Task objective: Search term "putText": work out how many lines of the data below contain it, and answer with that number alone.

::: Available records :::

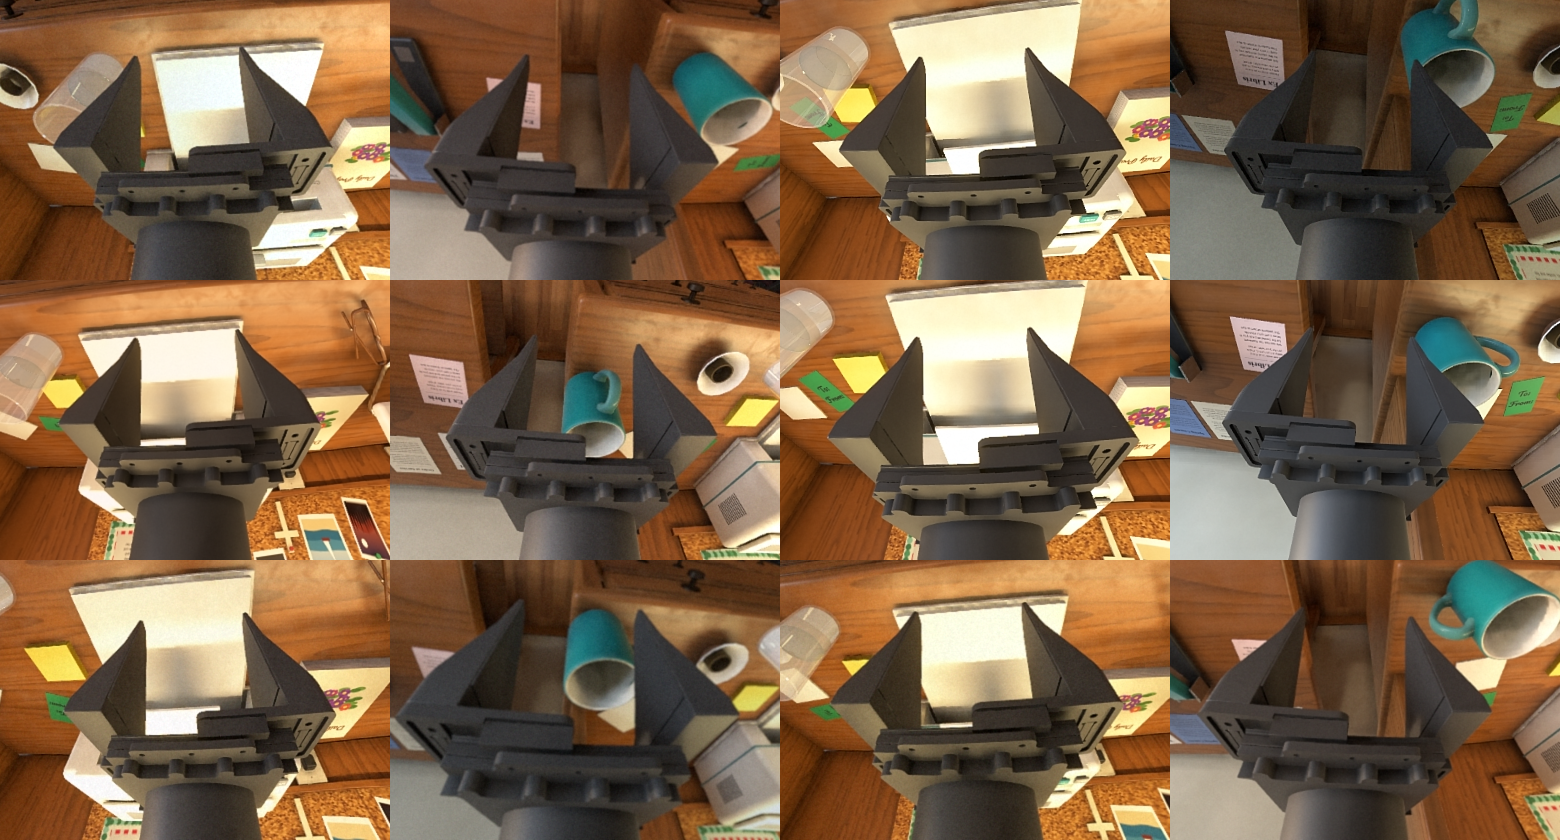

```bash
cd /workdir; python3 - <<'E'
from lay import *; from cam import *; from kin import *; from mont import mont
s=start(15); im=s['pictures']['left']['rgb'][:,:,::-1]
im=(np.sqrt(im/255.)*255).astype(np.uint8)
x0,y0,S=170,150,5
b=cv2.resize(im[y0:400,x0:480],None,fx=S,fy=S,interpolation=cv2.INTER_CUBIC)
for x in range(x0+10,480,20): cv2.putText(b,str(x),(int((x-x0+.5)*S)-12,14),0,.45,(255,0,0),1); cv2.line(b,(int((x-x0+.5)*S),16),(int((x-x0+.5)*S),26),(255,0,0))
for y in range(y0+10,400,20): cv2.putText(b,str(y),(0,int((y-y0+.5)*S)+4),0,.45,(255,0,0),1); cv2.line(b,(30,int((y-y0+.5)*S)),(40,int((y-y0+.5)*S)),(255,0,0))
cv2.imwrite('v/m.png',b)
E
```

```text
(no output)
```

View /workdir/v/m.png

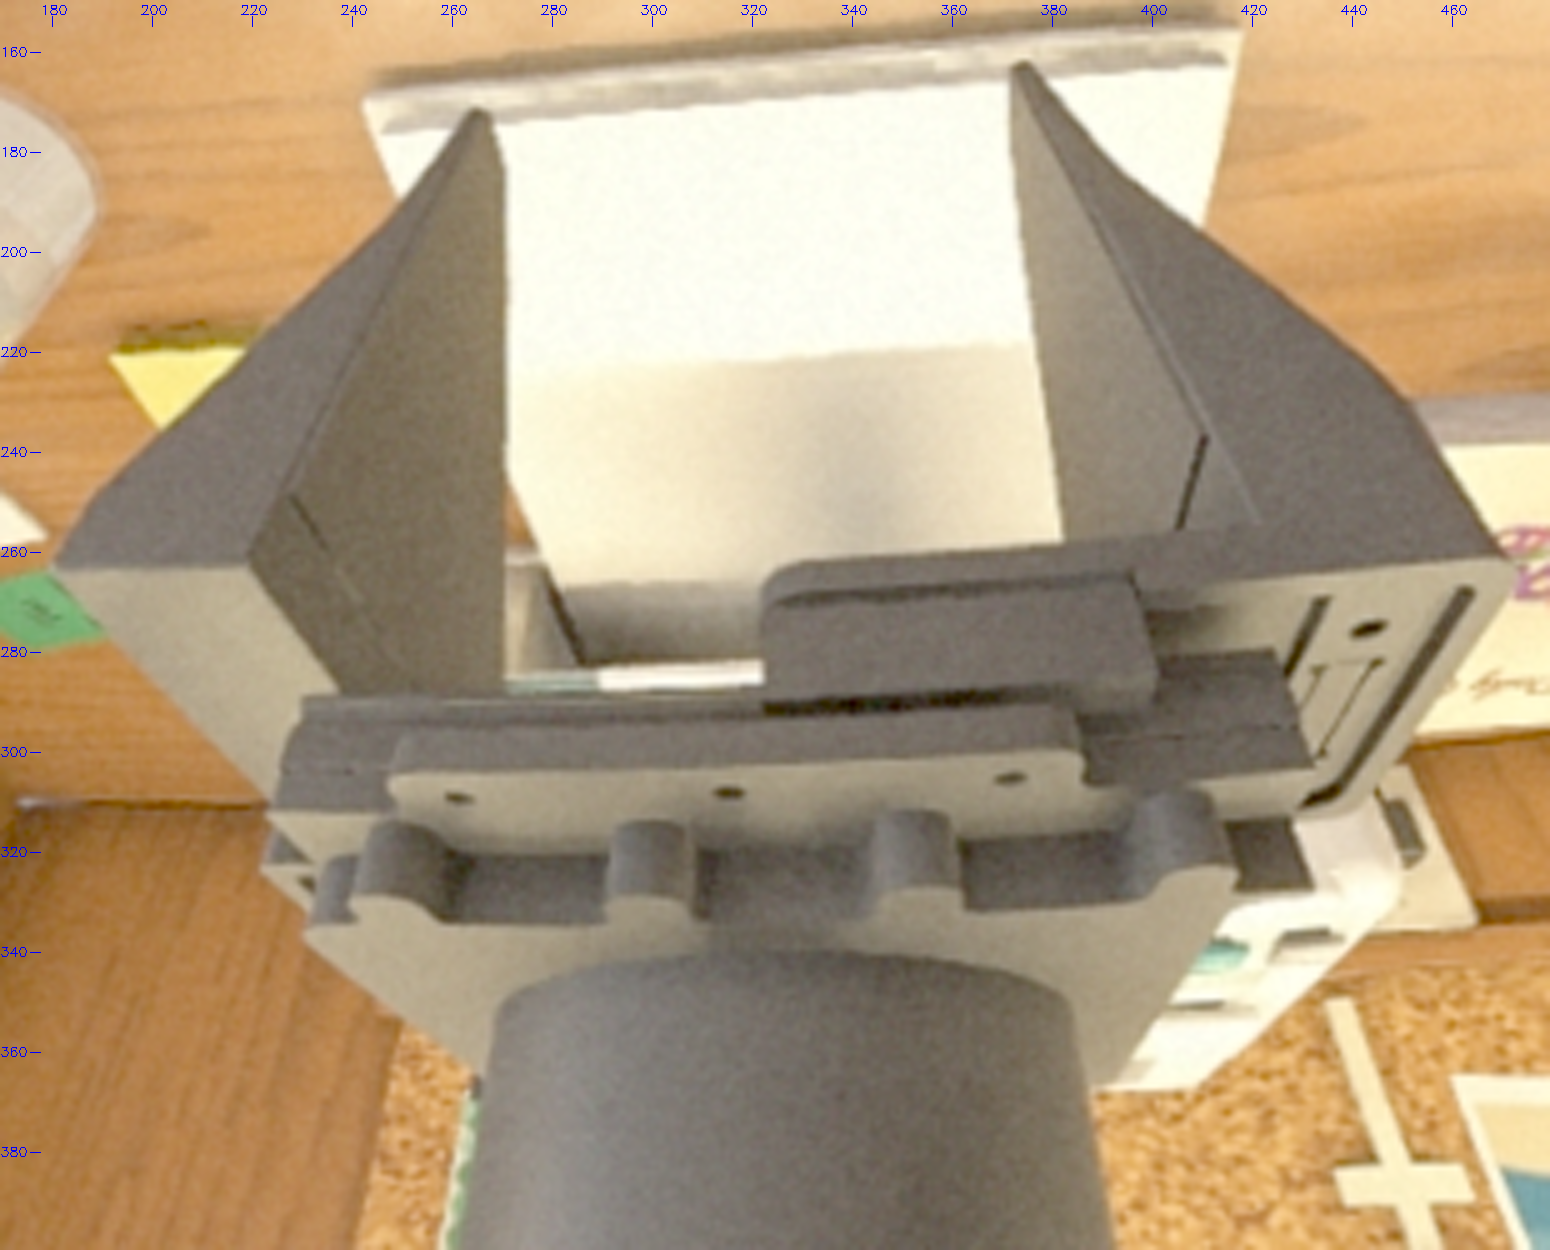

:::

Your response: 2